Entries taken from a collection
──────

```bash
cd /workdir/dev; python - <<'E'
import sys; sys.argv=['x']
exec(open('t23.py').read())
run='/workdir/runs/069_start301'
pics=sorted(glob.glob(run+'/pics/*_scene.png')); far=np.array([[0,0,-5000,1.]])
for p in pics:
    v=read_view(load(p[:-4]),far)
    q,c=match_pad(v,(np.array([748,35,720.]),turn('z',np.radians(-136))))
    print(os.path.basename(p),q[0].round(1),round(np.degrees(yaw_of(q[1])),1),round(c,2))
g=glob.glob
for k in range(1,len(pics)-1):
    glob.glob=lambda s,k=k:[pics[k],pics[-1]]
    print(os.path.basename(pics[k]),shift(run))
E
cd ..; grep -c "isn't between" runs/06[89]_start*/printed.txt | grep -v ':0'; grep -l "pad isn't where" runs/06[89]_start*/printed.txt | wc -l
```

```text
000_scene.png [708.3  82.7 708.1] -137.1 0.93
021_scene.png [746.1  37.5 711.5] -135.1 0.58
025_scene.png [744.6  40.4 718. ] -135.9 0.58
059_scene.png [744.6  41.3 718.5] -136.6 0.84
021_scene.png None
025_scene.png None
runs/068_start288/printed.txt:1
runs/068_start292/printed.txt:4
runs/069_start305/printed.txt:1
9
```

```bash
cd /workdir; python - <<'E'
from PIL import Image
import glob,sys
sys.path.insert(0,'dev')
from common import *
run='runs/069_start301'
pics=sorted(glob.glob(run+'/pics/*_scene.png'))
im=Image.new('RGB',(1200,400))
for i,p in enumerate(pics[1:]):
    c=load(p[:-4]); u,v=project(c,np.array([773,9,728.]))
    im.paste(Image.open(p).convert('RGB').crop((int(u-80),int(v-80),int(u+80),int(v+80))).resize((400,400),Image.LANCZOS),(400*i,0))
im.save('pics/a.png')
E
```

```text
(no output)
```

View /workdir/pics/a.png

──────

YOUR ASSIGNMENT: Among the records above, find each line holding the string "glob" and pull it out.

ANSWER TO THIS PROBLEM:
pics=sorted(glob.glob(run+'/pics/*_scene.png')); far=np.array([[0,0,-5000,1.]])
g=glob.glob
    glob.glob=lambda s,k=k:[pics[k],pics[-1]]
import glob,sys
pics=sorted(glob.glob(run+'/pics/*_scene.png'))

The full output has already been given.